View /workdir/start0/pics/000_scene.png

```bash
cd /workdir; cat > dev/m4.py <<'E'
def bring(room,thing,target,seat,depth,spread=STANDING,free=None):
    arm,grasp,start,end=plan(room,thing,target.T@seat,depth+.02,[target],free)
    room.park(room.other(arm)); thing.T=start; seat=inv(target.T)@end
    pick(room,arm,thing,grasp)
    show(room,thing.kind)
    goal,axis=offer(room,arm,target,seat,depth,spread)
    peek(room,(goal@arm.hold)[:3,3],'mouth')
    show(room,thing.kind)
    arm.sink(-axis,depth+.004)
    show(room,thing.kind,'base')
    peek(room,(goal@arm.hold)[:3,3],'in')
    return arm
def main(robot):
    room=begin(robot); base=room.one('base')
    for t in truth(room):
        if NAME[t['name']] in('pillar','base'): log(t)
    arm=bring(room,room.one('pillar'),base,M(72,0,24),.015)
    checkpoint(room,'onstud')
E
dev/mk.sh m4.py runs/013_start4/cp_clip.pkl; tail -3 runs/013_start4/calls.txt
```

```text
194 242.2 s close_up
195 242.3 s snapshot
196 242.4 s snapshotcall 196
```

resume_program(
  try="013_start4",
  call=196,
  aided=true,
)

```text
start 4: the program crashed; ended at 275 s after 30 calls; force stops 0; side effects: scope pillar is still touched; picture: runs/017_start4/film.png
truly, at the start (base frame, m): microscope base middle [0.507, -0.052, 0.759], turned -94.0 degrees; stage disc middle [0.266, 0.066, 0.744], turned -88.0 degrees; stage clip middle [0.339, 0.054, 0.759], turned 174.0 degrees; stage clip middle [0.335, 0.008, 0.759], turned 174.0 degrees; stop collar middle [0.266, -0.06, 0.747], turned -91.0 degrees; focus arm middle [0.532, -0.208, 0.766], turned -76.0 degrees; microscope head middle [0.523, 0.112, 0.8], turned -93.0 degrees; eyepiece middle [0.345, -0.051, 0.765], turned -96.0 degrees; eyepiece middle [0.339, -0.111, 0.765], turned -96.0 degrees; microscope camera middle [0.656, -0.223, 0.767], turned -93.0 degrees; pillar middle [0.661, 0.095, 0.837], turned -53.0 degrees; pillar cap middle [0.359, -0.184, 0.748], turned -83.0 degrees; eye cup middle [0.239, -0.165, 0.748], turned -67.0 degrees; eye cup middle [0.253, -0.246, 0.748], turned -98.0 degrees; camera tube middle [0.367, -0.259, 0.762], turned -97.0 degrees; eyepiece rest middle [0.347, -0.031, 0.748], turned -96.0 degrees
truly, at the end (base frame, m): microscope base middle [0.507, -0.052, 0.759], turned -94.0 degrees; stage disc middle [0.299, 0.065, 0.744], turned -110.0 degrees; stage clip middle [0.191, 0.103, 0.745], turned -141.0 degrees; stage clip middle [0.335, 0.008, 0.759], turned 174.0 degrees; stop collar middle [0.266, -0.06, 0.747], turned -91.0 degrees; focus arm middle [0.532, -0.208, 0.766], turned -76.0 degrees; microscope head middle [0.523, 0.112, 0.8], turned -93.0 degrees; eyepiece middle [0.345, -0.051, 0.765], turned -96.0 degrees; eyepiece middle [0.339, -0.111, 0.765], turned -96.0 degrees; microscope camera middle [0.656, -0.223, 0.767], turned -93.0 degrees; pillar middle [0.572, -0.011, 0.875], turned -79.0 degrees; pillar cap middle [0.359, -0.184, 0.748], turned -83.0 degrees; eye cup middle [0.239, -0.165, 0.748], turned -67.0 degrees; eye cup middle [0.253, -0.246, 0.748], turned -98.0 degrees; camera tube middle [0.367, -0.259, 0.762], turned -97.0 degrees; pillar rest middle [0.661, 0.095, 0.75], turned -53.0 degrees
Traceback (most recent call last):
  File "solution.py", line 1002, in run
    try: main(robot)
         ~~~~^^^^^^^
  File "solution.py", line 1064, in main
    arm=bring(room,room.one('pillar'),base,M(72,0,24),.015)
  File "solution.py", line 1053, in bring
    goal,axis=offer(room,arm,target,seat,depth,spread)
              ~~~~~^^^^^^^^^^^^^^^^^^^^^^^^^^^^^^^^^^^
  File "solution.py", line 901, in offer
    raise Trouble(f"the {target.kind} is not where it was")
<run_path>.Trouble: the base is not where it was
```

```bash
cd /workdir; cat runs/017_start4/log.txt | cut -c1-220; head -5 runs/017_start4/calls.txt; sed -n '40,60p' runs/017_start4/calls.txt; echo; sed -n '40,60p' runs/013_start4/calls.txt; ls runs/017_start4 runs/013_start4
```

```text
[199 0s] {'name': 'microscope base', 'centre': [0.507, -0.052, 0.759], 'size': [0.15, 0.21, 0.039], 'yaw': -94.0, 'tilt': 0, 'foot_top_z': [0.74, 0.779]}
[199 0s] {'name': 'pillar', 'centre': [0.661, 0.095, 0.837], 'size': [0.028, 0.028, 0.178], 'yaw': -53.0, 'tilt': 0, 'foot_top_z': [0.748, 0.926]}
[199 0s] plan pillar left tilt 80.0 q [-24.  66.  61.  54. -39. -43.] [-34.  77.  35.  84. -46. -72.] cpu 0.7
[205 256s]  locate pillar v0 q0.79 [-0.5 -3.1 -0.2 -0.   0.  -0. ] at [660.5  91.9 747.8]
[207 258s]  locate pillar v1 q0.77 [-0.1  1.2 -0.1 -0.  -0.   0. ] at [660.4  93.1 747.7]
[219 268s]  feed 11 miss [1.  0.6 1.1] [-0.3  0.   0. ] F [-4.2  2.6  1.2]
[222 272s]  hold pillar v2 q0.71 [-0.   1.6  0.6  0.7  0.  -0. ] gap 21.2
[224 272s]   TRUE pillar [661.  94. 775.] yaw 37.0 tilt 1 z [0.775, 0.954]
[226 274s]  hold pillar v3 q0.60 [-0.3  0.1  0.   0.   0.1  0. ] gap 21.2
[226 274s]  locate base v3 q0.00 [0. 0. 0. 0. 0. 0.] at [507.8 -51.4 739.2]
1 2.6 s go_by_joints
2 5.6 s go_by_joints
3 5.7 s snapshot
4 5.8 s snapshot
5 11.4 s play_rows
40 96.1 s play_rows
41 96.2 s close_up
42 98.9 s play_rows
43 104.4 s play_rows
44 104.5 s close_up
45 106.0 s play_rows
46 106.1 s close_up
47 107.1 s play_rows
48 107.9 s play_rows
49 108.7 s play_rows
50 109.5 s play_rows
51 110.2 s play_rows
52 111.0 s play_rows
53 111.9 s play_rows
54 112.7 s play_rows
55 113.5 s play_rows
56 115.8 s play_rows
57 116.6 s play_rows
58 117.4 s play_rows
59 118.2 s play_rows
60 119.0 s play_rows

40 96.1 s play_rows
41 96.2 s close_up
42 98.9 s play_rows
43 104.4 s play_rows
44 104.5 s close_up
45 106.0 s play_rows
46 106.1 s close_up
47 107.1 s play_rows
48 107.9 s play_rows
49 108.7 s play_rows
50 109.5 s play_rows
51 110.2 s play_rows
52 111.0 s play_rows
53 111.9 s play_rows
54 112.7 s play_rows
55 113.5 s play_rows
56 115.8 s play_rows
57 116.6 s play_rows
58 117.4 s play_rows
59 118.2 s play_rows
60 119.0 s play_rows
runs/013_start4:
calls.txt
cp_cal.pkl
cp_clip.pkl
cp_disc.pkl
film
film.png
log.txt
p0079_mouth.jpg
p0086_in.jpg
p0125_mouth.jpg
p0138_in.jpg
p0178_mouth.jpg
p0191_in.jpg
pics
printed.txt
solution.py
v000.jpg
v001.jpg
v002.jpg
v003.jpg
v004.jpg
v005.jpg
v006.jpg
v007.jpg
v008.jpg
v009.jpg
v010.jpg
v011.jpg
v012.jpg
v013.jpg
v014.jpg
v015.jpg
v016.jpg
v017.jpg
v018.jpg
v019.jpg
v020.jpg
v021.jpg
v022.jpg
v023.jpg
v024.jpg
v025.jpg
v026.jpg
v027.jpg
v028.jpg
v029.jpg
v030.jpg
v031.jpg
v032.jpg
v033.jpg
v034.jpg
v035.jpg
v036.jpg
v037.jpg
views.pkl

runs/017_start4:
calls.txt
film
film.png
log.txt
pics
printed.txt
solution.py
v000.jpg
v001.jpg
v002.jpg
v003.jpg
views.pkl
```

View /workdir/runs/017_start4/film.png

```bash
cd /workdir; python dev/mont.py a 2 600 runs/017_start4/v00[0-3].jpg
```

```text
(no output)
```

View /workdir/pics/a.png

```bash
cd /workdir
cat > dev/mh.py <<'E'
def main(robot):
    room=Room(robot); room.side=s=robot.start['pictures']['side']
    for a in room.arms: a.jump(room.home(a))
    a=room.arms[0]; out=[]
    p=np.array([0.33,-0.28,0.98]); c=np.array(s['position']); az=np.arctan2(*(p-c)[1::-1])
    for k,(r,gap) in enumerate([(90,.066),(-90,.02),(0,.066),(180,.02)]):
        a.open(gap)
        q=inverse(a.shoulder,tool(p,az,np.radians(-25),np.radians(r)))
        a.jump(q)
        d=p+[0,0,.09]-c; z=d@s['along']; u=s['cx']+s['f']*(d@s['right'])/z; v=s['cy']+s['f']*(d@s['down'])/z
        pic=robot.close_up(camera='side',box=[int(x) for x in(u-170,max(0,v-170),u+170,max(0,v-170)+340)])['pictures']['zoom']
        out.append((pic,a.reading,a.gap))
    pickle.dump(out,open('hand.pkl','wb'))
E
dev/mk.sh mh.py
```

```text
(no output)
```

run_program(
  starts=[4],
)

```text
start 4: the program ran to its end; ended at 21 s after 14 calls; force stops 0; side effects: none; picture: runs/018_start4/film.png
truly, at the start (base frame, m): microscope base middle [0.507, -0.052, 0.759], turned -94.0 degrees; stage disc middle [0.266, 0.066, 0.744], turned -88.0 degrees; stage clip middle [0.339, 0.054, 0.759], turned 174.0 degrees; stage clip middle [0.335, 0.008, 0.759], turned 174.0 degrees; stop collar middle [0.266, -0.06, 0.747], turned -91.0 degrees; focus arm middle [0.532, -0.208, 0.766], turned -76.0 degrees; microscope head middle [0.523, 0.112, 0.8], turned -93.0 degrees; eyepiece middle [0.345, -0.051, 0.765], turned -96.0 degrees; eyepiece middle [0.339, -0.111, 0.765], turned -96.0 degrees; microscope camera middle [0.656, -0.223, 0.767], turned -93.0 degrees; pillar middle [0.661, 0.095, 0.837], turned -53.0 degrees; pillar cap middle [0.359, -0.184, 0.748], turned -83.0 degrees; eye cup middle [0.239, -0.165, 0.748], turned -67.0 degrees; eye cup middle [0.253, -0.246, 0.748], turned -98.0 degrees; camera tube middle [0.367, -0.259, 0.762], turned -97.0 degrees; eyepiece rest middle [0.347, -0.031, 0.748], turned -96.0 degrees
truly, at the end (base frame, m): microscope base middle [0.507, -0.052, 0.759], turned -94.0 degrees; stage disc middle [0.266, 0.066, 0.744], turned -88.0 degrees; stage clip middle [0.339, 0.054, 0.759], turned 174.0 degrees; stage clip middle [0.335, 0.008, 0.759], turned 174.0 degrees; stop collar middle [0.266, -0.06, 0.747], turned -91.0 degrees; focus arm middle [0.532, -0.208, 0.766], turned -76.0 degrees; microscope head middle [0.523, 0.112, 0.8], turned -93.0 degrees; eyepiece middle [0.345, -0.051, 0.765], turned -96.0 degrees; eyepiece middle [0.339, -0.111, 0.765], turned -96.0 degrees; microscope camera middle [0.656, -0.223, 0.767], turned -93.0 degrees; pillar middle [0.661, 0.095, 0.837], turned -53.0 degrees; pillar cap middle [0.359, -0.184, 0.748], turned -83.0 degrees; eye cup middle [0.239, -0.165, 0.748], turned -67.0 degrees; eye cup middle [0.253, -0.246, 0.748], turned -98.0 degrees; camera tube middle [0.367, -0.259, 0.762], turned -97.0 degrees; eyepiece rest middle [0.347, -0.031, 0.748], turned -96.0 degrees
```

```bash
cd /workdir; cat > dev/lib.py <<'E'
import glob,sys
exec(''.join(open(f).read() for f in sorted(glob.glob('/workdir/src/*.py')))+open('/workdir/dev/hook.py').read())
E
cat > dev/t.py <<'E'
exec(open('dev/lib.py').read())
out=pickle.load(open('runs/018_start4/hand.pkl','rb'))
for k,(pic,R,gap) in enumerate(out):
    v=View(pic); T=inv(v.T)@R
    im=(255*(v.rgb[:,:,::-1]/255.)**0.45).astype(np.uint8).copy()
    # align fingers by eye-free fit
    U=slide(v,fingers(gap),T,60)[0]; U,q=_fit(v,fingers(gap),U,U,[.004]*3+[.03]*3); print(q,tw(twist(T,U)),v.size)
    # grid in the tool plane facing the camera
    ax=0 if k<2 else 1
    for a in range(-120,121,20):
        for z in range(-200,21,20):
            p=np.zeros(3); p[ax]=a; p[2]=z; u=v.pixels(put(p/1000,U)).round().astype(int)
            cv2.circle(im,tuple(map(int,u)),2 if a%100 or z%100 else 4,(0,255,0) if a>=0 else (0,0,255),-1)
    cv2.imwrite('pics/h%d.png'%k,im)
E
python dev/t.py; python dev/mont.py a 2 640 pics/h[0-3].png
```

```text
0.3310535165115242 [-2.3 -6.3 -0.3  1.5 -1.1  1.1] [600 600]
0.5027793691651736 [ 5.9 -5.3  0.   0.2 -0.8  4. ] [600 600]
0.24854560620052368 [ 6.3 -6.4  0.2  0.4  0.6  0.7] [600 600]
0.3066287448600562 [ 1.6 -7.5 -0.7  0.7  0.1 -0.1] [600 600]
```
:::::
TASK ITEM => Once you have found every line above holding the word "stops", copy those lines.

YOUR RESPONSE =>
start 4: the program crashed; ended at 275 s after 30 calls; force stops 0; side effects: scope pillar is still touched; picture: runs/017_start4/film.png
start 4: the program ran to its end; ended at 21 s after 14 calls; force stops 0; side effects: none; picture: runs/018_start4/film.png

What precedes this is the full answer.